バブル期の日本が世界に進出していった時代のビジネスマンが象徴的に描かれたCMになっている。歌詞は以下の様になっていて、グローバルにどんどん突き進んで活躍するジャパニーズビジネスマンが描かれている。

黄色と黒は勇気のしるし
二十四時間戦えますか
リゲイン リゲイン ぼくらのリゲイン

アタッシュケースに勇気のしるし
はるか世界で戦えますか
ビジネスマン ビジネスマン
ジャパニーズビジネスマン

有給休暇に希望を乗せて
北京 モスクワ パリ ニューヨーク
リゲイン リゲイン ぼくらのリゲイン

年収アップに希望を乗せて
カイロ ロンドン イスタンブール
ビジネスマン ビジネスマン
ジャパニーズビジネスマン

 

後半の2本は、バブル崩壊後に作られていて、今までのイケイケな感じのCMとは違う、歌詞も変更され、ボーカルも女性でトーンダウンした印象を与えるものとなっている。

この星のために
いえ、私のために
勇気のしるし

この空のための
そうよ、あなたの心に
黄色と黒は勇気のしるし

日本人ビジネスマンは、家族を顧みずに仕事に没頭することが常識であったが、これ以降のリゲインのCMでは、それとは異なる社会的な価値観の変更を感じ取った表現方法で描かれている。歌詞にも「私のために」「あなたの心に」という表現が入り、ビジネスだけでない、他の大切なことを喚起するようなものに変化しているように感じる。

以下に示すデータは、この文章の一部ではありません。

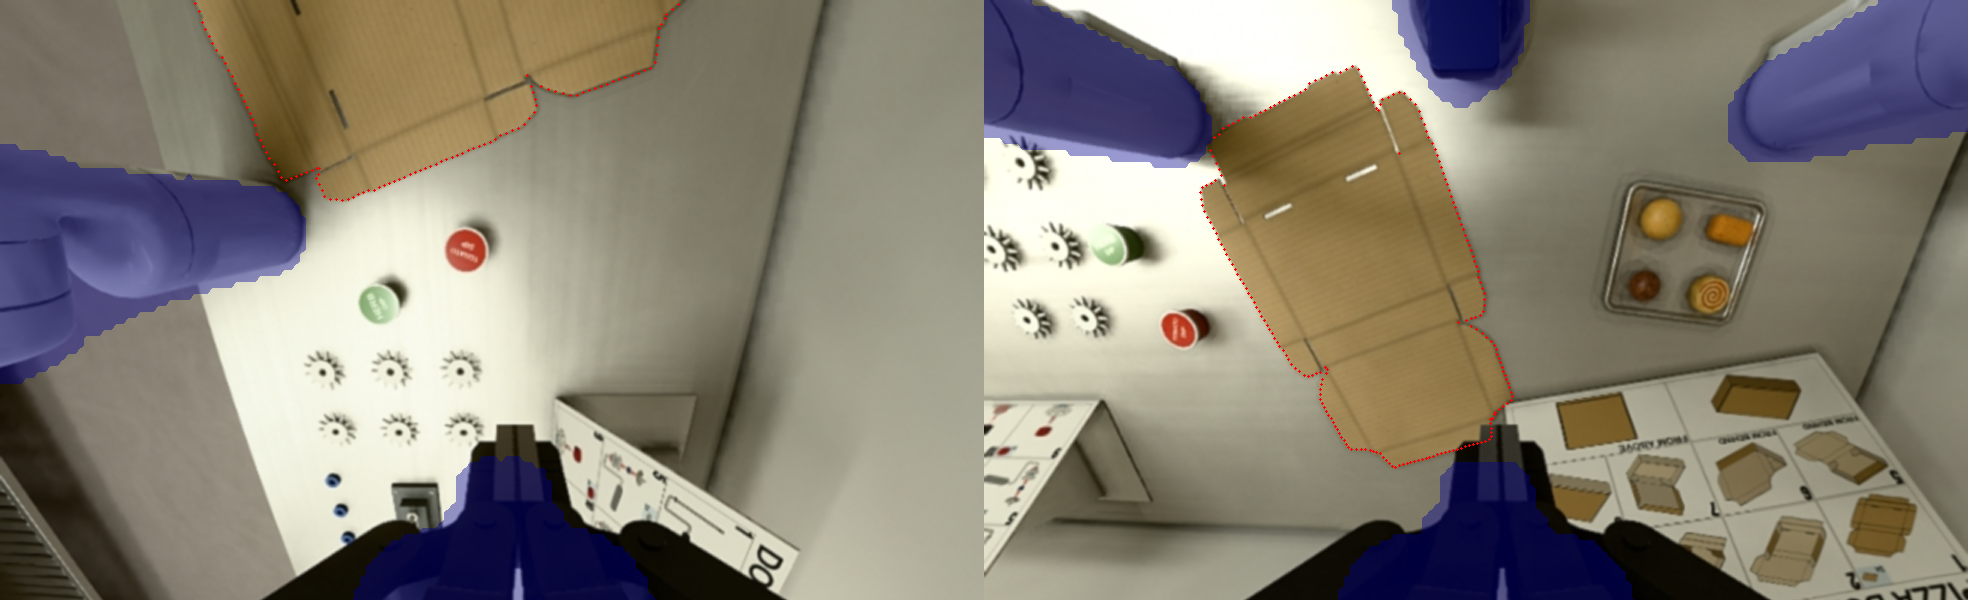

バブル崩壊以降、日本は「失われた10年」「失われた20年」と呼ばれる低迷期に入り、未だそれから抜け出せていない感がある。この期間に若者の価値観は以前とは大きく転換した。若者の海外離れや、消費に対する関心の無さが言われ、「ニート」「ゆとり世代」「草食系」といった様々な若者を表す言葉も生まれた。こうした以前とは異なる価値観をもってグローバル化を進める必要があり、それが今後の日本の経済にとってはネガティブな面として取り上げられている。「失われた30年」の懸念も言われているが、グローバル化の必要性は閉塞感のある日本のビジネスにおいて、好むと好まざるに関わりなく、何らかの行動を起こさなければならないという点では、変化をもたらすのではないかと考えている。

日本人の我々は、単に「生き残る!」のではなく、むしろグローバル化するビジネス社会を「SURVIVE!」する必要がある。同時に、日本という国の経済・ビジネスという大きな枠においても「SURVIVE!」してゆかなければならない時期に差し掛かっているのだ。

CMのように新人兵としていきなり戦線に送り込まれて戦うよりは、訓練を積んで戦に臨む方が有利であることは間違いない。実はバブル期のビジネスマンは英語力がなくても、実戦からビジネスを学んでやってきた。しかし、それは現代の若者の価値観とは乖離しており、同じことを求めるのは無理であるように感じられる。しかし、そうした若者を有用な戦力とするのに、留学・インターンシップは、これからのグローバルビジネス社会においては有効な実戦訓練になる事には間違い無いだろう。